Mas meus olhos amadores e descompromissados também
enxergam além da tinta, do suporte, da moldura. O frio, o medo, o abandono, está
tudo ali, nas cores pálidas, nas formas angulosas. Os pés do homem à frente se
prendem à terra, firme e, talvez, salvadora. Mas também se encrespam, como se
não soubessem para onde ir, onde buscar refúgio. Uma cena que me comoveu
profundamente, mais do que eu poderia supor.
A imagem que marcou nossa semana neste começo de
setembro – imagem tão insuportável que, ao vê-la pela primeira vez, duvidei que
fosse algo real – me trouxe à lembrança aquela obra. Não faço ideia do que levou Arteta a pintar
esses homens, perdidos em algum lugar, 80 anos atrás.
Os deslocamentos migratórios acompanham os homens
desde seu aparecimento, como tal, neste planeta.
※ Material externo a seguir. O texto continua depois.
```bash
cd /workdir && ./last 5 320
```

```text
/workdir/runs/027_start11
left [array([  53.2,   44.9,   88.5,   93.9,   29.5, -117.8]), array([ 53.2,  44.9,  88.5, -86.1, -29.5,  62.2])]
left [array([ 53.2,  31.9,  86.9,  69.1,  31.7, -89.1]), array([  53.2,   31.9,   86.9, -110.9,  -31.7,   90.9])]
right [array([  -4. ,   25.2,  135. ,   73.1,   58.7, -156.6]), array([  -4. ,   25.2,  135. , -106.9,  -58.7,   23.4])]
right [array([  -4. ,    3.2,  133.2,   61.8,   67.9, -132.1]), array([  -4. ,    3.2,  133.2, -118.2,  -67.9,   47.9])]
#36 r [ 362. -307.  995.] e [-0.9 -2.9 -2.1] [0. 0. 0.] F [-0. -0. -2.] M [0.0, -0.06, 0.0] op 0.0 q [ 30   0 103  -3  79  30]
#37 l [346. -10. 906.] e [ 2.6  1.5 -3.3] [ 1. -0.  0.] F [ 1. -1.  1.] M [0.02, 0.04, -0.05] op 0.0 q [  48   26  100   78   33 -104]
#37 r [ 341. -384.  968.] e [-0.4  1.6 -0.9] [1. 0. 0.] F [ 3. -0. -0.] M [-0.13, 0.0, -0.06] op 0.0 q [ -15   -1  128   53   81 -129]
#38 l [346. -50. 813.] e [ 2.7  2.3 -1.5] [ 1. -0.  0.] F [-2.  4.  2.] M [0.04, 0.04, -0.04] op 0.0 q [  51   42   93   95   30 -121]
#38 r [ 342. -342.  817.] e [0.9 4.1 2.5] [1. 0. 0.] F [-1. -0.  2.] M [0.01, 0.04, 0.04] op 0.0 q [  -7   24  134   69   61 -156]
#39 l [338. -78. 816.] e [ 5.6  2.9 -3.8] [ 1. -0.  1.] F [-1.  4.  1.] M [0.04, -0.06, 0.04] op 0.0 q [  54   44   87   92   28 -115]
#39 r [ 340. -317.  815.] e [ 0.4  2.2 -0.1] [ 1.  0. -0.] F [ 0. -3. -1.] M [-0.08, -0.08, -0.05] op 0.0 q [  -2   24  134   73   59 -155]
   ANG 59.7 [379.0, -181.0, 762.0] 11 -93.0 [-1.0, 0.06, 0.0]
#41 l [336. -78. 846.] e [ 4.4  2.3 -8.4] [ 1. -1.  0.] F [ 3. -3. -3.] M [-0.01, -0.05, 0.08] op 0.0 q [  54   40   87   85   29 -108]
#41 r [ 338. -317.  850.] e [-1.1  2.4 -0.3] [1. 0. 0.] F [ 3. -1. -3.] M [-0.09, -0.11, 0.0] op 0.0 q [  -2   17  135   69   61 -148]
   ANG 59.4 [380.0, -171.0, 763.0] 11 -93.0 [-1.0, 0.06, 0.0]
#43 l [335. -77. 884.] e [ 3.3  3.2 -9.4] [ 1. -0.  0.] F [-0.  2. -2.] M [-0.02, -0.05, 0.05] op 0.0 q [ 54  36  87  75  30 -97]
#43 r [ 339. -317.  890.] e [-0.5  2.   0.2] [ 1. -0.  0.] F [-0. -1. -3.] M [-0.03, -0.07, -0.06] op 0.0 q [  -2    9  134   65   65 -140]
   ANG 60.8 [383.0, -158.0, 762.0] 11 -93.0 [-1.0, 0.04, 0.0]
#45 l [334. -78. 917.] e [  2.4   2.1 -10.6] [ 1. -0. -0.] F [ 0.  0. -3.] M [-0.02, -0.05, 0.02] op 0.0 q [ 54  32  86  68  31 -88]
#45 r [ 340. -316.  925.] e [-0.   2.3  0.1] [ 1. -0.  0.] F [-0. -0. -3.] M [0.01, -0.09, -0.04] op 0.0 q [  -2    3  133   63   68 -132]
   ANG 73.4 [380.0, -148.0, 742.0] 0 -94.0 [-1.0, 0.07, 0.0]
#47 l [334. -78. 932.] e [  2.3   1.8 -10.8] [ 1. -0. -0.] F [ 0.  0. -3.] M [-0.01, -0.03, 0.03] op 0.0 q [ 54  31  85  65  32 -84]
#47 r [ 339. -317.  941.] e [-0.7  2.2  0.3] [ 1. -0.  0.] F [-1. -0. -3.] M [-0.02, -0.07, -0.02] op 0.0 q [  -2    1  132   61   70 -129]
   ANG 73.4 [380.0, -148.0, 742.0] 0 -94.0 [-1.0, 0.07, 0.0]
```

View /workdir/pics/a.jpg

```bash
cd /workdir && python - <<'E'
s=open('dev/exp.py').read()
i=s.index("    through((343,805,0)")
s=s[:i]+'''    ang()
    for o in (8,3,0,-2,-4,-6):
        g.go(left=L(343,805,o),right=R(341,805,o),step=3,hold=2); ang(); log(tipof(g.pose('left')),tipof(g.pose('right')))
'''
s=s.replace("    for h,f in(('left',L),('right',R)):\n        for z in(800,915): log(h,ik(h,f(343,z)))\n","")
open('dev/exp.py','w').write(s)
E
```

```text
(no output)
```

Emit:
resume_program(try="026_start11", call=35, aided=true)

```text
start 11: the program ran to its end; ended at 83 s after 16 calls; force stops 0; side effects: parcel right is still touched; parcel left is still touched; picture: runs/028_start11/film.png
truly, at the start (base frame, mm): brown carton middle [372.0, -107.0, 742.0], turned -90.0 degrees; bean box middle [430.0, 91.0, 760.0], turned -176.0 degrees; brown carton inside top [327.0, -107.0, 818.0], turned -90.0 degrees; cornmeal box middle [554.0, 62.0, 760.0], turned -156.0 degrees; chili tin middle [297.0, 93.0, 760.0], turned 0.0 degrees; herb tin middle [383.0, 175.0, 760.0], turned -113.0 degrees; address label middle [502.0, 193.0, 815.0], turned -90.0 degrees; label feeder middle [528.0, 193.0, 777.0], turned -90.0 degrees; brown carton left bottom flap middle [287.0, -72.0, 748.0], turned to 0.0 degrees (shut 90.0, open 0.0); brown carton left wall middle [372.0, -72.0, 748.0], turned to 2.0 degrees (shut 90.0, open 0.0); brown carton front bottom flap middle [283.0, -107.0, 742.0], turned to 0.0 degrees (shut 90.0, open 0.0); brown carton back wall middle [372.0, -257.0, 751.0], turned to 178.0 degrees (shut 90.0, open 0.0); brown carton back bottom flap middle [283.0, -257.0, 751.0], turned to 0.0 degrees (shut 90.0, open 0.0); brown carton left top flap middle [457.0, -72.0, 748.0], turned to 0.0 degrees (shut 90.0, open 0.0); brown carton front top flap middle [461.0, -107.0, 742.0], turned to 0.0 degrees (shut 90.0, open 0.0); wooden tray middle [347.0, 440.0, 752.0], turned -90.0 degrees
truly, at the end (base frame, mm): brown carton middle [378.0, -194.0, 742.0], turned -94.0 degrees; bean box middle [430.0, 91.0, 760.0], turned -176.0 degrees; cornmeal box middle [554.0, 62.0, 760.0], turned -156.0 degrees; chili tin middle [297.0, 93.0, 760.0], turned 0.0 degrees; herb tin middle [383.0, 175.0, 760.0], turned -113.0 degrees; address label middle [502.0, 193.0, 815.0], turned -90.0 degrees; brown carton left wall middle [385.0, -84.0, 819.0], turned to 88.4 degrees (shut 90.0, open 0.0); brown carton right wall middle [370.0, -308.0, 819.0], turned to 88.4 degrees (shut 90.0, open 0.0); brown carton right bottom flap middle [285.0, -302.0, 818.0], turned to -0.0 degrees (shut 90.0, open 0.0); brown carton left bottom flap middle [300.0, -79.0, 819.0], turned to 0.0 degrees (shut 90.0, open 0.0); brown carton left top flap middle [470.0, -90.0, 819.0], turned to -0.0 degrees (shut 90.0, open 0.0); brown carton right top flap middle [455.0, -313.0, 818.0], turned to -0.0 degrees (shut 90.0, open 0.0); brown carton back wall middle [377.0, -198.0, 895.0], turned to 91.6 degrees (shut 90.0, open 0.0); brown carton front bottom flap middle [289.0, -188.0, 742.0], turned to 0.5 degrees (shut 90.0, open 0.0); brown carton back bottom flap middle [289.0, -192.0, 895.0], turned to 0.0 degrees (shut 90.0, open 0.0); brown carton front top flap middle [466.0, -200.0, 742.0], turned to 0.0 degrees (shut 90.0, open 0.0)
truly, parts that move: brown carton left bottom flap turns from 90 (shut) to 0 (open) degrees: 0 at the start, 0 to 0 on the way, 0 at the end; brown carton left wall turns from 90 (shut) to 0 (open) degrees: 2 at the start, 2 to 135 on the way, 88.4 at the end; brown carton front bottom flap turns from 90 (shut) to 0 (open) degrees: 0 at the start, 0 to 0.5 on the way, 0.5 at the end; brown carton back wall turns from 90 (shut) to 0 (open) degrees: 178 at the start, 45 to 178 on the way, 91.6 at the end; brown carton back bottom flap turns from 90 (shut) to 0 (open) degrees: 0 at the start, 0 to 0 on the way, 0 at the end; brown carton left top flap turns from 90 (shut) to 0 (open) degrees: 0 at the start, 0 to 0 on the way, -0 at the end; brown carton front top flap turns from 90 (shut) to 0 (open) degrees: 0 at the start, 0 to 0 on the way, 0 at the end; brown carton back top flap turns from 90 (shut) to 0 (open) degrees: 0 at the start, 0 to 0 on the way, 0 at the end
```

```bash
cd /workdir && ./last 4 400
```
Forçados por condições
climáticas, guerras, disputas, ameaças de predadores, ou em busca de algo novo,
de natureza material ou não. Hoje, a mídia nos diz que desde a 2ª Guerra não
havia um fluxo tão intenso como agora. São milhares de pessoas buscando uma
terra onde firmar os pés, pousar a cabeça, plantar seus sonhos.
Não se deve julgar a História, já disse alguém,
sabiamente. Há tantos tons entre o preto e o branco, entre as verdades, razões
e versões de cada um... e cada tempo histórico tem suas particularidades. Mas
não julgar não significa ignorar.
O corpo do pequeno Aylan não é o único a chegar às
praias do Mediterrâneo, nessa odisséia insana que testemunhamos virtualmente. Mas
encarna aquele momento onde se atinge o limite do suportável, o inadmissível, o
que nos faz pensar que a experiência da espécie humana sobre a Terra fracassou.
O homem que carrega o menino tem o corpo curvado, como se levasse nos braços um
peso imenso, muito maior do que os poucos quilos de uma criança, quase bebê. Que
sentimentos terão atravessado aquele homem? Dor, pena, indiferença? Não sei e
não tento adivinhar. Ele também me comove.
O frio, o medo, o abandono. A camisa vermelha da
criança síria parece gritar que, ou mudamos de rumo, ou seremos todos
náufragos, num mar de cegueira, insensatez, falta de compaixão.Fico pensando o que e como pintaria o artista
espanhol, hoje, sob o título de “Náufragos”.